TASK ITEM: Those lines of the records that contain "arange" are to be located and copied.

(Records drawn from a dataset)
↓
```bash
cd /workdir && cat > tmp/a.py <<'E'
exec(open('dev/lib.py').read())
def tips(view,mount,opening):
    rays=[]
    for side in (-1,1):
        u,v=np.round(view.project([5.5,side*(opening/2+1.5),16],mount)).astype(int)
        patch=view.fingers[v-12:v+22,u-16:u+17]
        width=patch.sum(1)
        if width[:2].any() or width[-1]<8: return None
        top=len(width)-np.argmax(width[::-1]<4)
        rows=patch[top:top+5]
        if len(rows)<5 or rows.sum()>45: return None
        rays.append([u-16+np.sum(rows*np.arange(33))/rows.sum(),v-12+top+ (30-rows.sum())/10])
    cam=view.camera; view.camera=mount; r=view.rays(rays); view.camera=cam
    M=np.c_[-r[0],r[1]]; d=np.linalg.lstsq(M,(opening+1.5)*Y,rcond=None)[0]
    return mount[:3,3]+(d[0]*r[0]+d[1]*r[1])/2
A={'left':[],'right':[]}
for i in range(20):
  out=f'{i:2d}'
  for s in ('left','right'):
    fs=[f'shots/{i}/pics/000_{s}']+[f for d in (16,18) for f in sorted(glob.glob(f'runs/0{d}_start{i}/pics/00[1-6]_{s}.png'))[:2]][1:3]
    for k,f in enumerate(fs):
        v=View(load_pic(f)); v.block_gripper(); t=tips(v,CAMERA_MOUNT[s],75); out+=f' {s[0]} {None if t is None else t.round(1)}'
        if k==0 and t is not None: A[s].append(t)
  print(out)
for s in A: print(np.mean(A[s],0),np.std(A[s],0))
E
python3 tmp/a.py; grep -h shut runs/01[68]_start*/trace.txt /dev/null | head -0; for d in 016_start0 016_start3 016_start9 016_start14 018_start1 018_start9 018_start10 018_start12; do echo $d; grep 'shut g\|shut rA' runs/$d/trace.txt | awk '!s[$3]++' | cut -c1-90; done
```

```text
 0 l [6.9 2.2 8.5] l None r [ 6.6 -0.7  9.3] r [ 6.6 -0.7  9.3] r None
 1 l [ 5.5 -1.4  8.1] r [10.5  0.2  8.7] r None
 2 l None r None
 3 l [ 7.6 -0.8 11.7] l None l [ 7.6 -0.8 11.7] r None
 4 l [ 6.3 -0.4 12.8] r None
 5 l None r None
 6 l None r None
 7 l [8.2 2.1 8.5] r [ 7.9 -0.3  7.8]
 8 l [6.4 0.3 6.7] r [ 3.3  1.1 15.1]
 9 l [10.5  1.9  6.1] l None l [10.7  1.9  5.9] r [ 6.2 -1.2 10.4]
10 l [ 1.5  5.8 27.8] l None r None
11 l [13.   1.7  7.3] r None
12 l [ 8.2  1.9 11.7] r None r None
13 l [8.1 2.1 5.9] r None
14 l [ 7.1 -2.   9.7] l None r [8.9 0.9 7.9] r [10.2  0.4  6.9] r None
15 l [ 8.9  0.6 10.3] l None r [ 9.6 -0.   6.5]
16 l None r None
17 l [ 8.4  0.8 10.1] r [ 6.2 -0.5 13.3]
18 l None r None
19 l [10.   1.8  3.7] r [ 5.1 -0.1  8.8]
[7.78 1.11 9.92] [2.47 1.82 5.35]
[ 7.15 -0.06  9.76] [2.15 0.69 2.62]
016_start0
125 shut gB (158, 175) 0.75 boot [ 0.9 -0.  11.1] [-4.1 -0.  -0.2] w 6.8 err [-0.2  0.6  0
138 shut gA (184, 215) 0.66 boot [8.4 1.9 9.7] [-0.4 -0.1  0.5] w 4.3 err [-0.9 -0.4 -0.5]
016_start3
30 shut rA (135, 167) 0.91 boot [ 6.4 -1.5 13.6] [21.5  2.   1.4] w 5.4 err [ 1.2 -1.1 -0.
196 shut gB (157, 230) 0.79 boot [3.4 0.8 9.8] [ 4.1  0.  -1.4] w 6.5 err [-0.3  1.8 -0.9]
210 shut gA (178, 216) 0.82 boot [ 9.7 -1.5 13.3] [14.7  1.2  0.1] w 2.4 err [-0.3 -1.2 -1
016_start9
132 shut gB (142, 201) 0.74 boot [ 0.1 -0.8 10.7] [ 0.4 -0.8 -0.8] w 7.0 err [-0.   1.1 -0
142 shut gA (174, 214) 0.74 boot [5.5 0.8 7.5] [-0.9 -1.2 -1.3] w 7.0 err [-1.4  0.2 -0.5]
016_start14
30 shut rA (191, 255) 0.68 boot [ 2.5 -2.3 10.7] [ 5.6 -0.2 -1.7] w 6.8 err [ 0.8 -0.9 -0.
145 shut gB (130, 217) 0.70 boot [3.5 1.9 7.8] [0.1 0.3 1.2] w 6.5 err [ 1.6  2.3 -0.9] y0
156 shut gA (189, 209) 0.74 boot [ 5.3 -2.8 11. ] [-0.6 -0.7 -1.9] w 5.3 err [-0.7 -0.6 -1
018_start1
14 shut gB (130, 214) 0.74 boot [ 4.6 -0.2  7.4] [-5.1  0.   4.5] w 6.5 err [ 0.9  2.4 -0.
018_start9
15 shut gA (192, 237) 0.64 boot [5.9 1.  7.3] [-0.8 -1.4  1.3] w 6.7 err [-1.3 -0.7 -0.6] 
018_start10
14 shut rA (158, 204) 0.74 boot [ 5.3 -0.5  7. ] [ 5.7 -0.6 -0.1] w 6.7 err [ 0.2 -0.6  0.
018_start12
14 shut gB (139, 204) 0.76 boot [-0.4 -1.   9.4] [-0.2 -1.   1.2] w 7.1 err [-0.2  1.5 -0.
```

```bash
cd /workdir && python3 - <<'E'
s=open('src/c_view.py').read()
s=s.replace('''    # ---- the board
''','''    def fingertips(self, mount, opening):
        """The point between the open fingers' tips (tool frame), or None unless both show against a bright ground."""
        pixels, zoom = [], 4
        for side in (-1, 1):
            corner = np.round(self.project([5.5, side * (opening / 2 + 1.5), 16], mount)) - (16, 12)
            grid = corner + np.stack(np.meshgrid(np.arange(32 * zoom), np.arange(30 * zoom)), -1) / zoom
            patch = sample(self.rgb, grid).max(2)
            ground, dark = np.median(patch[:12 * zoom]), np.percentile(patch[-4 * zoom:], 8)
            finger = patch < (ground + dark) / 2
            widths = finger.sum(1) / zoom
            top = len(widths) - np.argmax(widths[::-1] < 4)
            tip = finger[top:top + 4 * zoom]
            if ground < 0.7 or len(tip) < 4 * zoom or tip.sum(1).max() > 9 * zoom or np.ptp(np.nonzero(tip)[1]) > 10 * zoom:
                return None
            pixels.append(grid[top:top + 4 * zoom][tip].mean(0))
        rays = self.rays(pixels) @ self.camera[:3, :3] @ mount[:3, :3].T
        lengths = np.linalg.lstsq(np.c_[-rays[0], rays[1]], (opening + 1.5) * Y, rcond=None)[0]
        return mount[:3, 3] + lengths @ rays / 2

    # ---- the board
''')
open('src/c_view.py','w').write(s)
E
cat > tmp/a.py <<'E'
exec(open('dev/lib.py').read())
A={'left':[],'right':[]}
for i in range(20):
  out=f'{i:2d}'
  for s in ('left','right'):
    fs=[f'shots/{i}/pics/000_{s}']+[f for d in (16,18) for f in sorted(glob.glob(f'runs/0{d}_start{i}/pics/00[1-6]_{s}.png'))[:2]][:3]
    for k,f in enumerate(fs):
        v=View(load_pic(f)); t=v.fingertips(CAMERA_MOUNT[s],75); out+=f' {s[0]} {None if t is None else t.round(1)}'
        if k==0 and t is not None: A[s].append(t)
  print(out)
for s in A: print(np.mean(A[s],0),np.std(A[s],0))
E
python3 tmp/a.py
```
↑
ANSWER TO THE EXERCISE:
        rays.append([u-16+np.sum(rows*np.arange(33))/rows.sum(),v-12+top+ (30-rows.sum())/10])
            grid = corner + np.stack(np.meshgrid(np.arange(32 * zoom), np.arange(30 * zoom)), -1) / zoom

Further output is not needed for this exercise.